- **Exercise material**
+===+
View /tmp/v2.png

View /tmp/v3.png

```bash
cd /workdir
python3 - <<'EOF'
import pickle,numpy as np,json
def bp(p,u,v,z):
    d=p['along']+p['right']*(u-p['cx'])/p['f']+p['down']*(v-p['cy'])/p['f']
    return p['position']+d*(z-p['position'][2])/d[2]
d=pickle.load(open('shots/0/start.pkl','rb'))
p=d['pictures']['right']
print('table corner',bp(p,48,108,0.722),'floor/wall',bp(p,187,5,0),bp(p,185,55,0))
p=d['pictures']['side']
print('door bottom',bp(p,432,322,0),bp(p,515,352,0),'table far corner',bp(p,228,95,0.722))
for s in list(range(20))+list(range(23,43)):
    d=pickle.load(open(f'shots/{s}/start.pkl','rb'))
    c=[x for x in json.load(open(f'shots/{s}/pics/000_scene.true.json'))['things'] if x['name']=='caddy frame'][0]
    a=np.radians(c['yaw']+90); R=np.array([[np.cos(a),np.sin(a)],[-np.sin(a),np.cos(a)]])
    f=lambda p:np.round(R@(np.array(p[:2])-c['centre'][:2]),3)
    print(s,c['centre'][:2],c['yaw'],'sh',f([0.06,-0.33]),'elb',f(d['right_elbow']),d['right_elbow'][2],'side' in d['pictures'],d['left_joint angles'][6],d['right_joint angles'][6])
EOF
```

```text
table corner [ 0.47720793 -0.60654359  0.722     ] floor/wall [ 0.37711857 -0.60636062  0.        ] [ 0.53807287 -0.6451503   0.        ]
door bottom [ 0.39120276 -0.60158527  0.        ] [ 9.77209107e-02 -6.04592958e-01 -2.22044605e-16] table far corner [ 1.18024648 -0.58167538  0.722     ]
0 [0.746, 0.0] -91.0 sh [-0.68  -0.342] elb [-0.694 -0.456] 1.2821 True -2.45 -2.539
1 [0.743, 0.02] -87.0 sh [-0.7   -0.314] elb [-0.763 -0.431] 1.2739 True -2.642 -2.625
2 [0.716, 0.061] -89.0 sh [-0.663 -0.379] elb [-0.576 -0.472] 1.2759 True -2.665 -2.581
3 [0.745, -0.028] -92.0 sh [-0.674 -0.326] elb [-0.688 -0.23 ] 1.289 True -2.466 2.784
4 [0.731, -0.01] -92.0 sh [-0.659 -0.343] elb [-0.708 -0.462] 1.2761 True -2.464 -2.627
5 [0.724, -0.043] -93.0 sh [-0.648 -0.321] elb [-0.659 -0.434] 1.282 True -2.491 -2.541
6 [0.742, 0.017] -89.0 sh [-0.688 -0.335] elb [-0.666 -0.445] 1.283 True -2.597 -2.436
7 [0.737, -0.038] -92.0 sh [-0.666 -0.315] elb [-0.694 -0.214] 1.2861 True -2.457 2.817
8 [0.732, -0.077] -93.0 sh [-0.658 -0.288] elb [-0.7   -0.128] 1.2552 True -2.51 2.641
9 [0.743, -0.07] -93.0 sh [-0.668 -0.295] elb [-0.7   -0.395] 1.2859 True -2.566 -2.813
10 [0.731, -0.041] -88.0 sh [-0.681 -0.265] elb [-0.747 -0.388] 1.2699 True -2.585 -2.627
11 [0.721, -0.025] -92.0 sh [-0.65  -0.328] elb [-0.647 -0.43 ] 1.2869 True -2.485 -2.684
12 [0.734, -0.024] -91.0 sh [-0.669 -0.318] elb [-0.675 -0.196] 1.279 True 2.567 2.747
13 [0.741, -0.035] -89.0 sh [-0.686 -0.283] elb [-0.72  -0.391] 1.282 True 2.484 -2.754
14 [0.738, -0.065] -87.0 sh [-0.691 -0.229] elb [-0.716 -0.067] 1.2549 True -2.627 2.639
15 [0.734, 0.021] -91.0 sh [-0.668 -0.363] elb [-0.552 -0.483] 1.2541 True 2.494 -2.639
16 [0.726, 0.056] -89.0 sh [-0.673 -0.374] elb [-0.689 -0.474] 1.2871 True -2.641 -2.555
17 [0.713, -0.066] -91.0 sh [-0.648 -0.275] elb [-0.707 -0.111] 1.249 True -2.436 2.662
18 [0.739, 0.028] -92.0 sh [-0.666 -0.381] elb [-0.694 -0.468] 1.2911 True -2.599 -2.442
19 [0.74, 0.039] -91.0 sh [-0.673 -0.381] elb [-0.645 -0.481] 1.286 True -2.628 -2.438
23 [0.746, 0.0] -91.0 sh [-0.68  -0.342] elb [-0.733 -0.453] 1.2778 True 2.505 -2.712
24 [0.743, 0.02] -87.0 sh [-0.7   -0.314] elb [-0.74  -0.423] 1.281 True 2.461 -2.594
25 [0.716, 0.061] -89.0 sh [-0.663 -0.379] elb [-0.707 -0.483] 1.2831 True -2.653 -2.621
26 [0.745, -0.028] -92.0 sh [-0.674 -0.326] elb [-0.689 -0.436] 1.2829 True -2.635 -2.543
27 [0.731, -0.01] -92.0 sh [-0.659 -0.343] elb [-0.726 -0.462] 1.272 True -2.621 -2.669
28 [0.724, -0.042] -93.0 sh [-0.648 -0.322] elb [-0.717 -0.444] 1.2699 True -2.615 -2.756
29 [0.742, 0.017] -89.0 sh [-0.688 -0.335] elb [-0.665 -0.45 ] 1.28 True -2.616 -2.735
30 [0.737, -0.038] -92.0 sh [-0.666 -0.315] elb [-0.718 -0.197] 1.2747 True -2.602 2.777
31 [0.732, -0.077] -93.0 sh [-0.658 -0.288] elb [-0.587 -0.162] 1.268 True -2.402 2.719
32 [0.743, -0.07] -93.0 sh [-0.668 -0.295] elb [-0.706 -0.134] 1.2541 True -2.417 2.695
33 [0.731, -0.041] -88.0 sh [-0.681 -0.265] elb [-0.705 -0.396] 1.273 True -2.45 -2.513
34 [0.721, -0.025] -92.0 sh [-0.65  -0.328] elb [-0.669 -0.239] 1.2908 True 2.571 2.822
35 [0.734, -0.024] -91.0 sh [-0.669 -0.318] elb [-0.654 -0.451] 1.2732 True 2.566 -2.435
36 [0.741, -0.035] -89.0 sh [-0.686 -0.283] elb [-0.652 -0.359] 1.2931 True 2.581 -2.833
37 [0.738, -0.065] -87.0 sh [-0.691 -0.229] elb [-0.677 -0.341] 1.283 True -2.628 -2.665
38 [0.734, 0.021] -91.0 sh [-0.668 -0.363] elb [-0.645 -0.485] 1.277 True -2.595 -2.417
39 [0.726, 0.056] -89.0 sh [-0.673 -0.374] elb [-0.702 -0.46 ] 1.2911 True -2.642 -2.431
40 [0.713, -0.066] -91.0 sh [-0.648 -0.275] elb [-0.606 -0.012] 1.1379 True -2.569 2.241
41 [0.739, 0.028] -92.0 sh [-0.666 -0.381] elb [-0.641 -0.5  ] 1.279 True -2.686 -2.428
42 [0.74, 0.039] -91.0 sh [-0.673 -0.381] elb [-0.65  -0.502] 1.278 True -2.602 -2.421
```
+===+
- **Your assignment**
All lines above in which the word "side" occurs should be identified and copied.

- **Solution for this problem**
p=d['pictures']['side']
    print(s,c['centre'][:2],c['yaw'],'sh',f([0.06,-0.33]),'elb',f(d['right_elbow']),d['right_elbow'][2],'side' in d['pictures'],d['left_joint angles'][6],d['right_joint angles'][6])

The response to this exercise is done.